Another evening it was close to deadline and we were desultorily interviewing members of the Women's Coalition in the car park. They did good work, but at that stage weren't central to the story, and what we wanted to hear was what the main parties were thinking and doing. Behind the line of Coalition members, we could see the SDLP talks team emerging from Castle Buildings. We almost trampled Monica McWilliams and her colleagues underfoot as we made a beeline for Hume, Seamus Mallon and Bríd Rodgers. "How dare you; you have no manners," thundered Bronagh Hinds of the Coalition, attempting to put us in our place.

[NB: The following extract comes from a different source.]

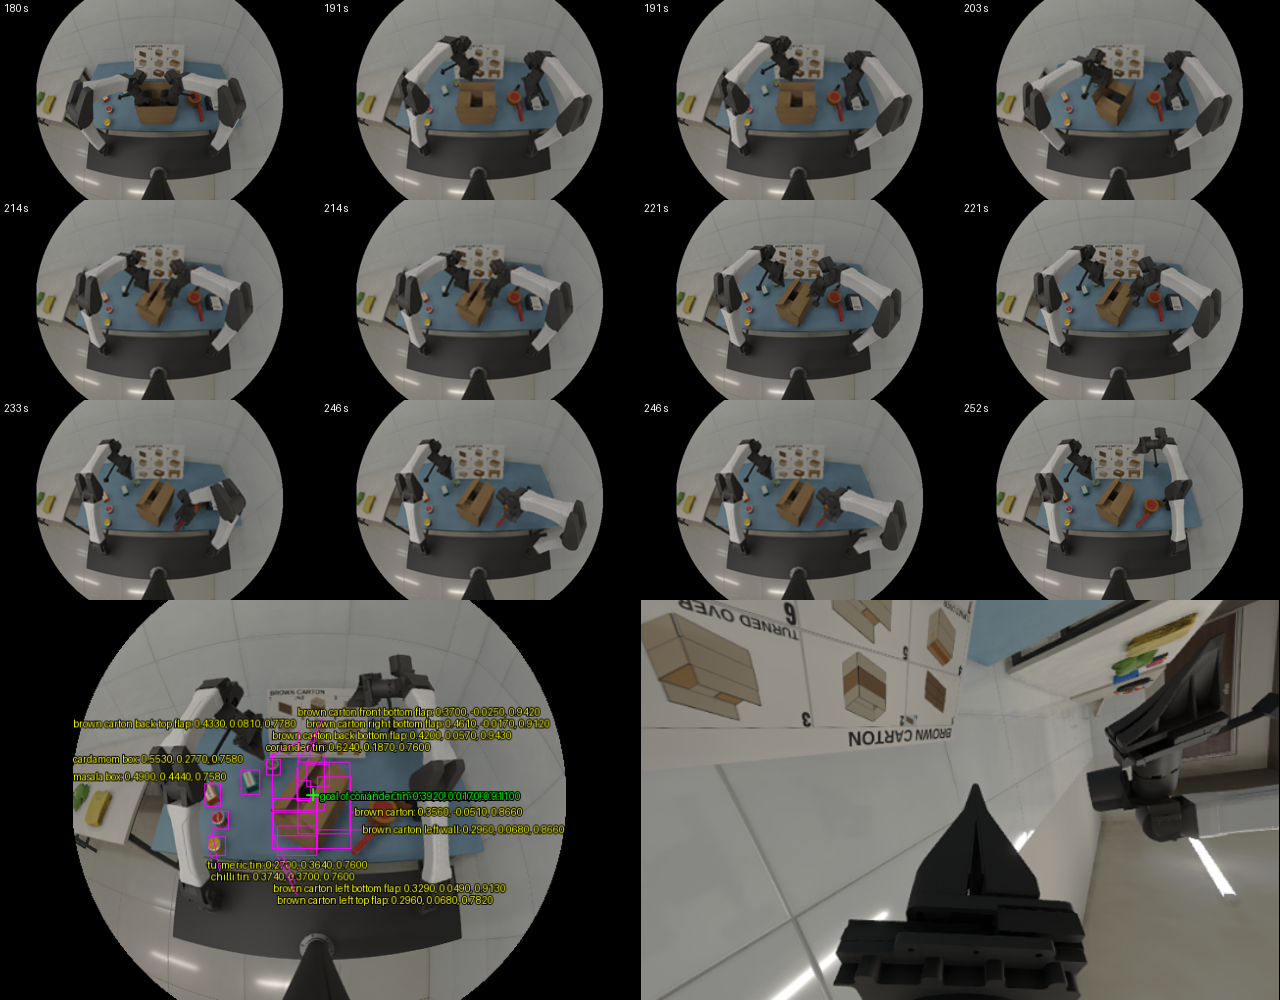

Holy Thursday night merged into Good Friday morning. Lots of symbolism here, for sure. The snow fell lightly on the car park. We waited and watched in the cold, as night turned to morning. Truly, great risk-taking decisions were taken inside Castle Buildings that night and that day that would transform life for everyone in Northern Ireland.

Finally, at teatime on Good Friday, the deal was done. There was much more work ahead, of course, many more hurdles to be surmounted, but what happened inside that building set the scene for Paisley and Adams cementing an even better deal in May last year. Hume and Trimble earned their Nobel Peace Prize. Belfast began to lighten up and brighten up.

Six days later my second son was born, within "the octave of the Good Friday Agreement", as my aunt Nuala liked to say. We couldn't think of a name that had a relevance to the peace process until a friend, Frank Galligan, suggested Garbhan. It's from the Irish, meaning rough, but the root of the name, "garbh", also means peace after struggle, his book of Irish names assured us. We settled on Garbhan. I don't think he's ever heard a live bomb or bullet.